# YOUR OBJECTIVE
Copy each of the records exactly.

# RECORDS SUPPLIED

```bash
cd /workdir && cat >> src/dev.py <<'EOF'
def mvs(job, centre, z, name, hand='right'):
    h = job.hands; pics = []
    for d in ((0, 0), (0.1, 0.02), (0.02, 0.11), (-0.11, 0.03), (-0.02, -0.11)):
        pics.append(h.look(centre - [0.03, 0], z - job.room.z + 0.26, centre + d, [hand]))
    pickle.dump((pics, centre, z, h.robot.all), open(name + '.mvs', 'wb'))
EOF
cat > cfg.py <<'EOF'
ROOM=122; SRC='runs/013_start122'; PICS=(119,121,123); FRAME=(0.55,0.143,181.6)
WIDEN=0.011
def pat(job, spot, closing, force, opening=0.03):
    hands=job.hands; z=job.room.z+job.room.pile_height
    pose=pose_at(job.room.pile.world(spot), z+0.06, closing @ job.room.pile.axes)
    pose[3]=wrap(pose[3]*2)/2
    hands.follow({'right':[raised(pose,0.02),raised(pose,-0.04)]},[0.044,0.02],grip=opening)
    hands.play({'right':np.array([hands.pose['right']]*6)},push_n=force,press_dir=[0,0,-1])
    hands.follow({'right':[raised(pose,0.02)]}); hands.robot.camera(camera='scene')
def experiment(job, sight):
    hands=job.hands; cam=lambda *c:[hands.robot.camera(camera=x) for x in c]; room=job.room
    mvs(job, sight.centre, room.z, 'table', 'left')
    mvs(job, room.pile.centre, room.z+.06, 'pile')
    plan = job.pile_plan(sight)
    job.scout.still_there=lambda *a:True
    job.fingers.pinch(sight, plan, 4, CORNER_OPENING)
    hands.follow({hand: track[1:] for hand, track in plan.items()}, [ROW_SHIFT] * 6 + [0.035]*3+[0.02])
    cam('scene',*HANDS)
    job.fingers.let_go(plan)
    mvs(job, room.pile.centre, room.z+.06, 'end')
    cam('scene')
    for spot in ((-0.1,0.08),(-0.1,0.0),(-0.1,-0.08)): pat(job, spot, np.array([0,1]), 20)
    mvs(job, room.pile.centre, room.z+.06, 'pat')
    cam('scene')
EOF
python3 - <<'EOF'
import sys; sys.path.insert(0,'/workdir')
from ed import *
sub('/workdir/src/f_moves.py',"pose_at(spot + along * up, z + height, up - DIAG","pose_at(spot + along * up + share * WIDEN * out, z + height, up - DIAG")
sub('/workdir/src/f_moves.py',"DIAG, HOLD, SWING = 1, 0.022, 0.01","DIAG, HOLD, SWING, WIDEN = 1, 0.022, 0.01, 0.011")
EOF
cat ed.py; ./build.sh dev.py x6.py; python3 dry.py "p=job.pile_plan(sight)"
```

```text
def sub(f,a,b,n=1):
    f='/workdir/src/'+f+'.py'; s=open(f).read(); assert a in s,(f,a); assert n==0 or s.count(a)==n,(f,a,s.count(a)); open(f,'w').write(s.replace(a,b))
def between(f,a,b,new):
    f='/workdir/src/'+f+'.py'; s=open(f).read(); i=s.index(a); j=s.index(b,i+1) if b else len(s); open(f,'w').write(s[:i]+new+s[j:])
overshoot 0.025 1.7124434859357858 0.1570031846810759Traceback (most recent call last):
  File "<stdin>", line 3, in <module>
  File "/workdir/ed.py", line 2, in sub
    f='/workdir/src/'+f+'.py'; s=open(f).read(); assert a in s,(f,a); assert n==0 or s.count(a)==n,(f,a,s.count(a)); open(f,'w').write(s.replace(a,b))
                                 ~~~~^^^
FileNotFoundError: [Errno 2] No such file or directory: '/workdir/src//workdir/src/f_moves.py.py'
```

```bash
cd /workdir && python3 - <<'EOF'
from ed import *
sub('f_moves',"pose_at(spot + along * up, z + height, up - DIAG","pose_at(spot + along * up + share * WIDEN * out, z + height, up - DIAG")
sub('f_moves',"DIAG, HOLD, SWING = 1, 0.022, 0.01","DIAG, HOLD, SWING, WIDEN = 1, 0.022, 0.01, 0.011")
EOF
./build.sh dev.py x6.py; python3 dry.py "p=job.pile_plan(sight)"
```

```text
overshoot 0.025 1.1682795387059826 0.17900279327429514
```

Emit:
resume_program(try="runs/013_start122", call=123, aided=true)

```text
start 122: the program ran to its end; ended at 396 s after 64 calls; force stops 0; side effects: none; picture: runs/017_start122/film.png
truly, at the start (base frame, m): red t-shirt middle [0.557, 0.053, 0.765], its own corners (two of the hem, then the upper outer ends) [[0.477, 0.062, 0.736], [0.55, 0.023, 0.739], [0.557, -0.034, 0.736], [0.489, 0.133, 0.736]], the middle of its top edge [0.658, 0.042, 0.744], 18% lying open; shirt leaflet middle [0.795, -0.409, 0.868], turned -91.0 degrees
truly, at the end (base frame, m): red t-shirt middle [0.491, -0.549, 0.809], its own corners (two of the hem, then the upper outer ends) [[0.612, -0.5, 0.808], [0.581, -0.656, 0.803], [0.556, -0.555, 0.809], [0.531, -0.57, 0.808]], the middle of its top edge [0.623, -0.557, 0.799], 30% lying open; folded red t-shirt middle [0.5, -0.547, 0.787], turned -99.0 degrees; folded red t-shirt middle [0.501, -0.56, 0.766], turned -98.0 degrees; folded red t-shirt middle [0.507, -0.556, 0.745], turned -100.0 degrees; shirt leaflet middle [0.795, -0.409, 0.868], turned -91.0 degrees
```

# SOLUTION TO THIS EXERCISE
```bash
cd /workdir && cat >> src/dev.py <<'EOF'
def mvs(job, centre, z, name, hand='right'):
    h = job.hands; pics = []
    for d in ((0, 0), (0.1, 0.02), (0.02, 0.11), (-0.11, 0.03), (-0.02, -0.11)):
        pics.append(h.look(centre - [0.03, 0], z - job.room.z + 0.26, centre + d, [hand]))
    pickle.dump((pics, centre, z, h.robot.all), open(name + '.mvs', 'wb'))
EOF
cat > cfg.py <<'EOF'
ROOM=122; SRC='runs/013_start122'; PICS=(119,121,123); FRAME=(0.55,0.143,181.6)
WIDEN=0.011
def pat(job, spot, closing, force, opening=0.03):
    hands=job.hands; z=job.room.z+job.room.pile_height
    pose=pose_at(job.room.pile.world(spot), z+0.06, closing @ job.room.pile.axes)
    pose[3]=wrap(pose[3]*2)/2
    hands.follow({'right':[raised(pose,0.02),raised(pose,-0.04)]},[0.044,0.02],grip=opening)
    hands.play({'right':np.array([hands.pose['right']]*6)},push_n=force,press_dir=[0,0,-1])
    hands.follow({'right':[raised(pose,0.02)]}); hands.robot.camera(camera='scene')
def experiment(job, sight):
    hands=job.hands; cam=lambda *c:[hands.robot.camera(camera=x) for x in c]; room=job.room
    mvs(job, sight.centre, room.z, 'table', 'left')
    mvs(job, room.pile.centre, room.z+.06, 'pile')
    plan = job.pile_plan(sight)
    job.scout.still_there=lambda *a:True
    job.fingers.pinch(sight, plan, 4, CORNER_OPENING)
    hands.follow({hand: track[1:] for hand, track in plan.items()}, [ROW_SHIFT] * 6 + [0.035]*3+[0.02])
    cam('scene',*HANDS)
    job.fingers.let_go(plan)
    mvs(job, room.pile.centre, room.z+.06, 'end')
    cam('scene')
    for spot in ((-0.1,0.08),(-0.1,0.0),(-0.1,-0.08)): pat(job, spot, np.array([0,1]), 20)
    mvs(job, room.pile.centre, room.z+.06, 'pat')
    cam('scene')
EOF
python3 - <<'EOF'
import sys; sys.path.insert(0,'/workdir')
from ed import *
sub('/workdir/src/f_moves.py',"pose_at(spot + along * up, z + height, up - DIAG","pose_at(spot + along * up + share * WIDEN * out, z + height, up - DIAG")
sub('/workdir/src/f_moves.py',"DIAG, HOLD, SWING = 1, 0.022, 0.01","DIAG, HOLD, SWING, WIDEN = 1, 0.022, 0.01, 0.011")
EOF
cat ed.py; ./build.sh dev.py x6.py; python3 dry.py "p=job.pile_plan(sight)"
```

```text
def sub(f,a,b,n=1):
    f='/workdir/src/'+f+'.py'; s=open(f).read(); assert a in s,(f,a); assert n==0 or s.count(a)==n,(f,a,s.count(a)); open(f,'w').write(s.replace(a,b))
def between(f,a,b,new):
    f='/workdir/src/'+f+'.py'; s=open(f).read(); i=s.index(a); j=s.index(b,i+1) if b else len(s); open(f,'w').write(s[:i]+new+s[j:])
overshoot 0.025 1.7124434859357858 0.1570031846810759Traceback (most recent call last):
  File "<stdin>", line 3, in <module>
  File "/workdir/ed.py", line 2, in sub
    f='/workdir/src/'+f+'.py'; s=open(f).read(); assert a in s,(f,a); assert n==0 or s.count(a)==n,(f,a,s.count(a)); open(f,'w').write(s.replace(a,b))
                                 ~~~~^^^
FileNotFoundError: [Errno 2] No such file or directory: '/workdir/src//workdir/src/f_moves.py.py'
```

```bash
cd /workdir && python3 - <<'EOF'
from ed import *
sub('f_moves',"pose_at(spot + along * up, z + height, up - DIAG","pose_at(spot + along * up + share * WIDEN * out, z + height, up - DIAG")
sub('f_moves',"DIAG, HOLD, SWING = 1, 0.022, 0.01","DIAG, HOLD, SWING, WIDEN = 1, 0.022, 0.01, 0.011")
EOF
./build.sh dev.py x6.py; python3 dry.py "p=job.pile_plan(sight)"
```

```text
overshoot 0.025 1.1682795387059826 0.17900279327429514
```

Emit:
resume_program(try="runs/013_start122", call=123, aided=true)

```text
start 122: the program ran to its end; ended at 396 s after 64 calls; force stops 0; side effects: none; picture: runs/017_start122/film.png
truly, at the start (base frame, m): red t-shirt middle [0.557, 0.053, 0.765], its own corners (two of the hem, then the upper outer ends) [[0.477, 0.062, 0.736], [0.55, 0.023, 0.739], [0.557, -0.034, 0.736], [0.489, 0.133, 0.736]], the middle of its top edge [0.658, 0.042, 0.744], 18% lying open; shirt leaflet middle [0.795, -0.409, 0.868], turned -91.0 degrees
truly, at the end (base frame, m): red t-shirt middle [0.491, -0.549, 0.809], its own corners (two of the hem, then the upper outer ends) [[0.612, -0.5, 0.808], [0.581, -0.656, 0.803], [0.556, -0.555, 0.809], [0.531, -0.57, 0.808]], the middle of its top edge [0.623, -0.557, 0.799], 30% lying open; folded red t-shirt middle [0.5, -0.547, 0.787], turned -99.0 degrees; folded red t-shirt middle [0.501, -0.56, 0.766], turned -98.0 degrees; folded red t-shirt middle [0.507, -0.556, 0.745], turned -100.0 degrees; shirt leaflet middle [0.795, -0.409, 0.868], turned -91.0 degrees
```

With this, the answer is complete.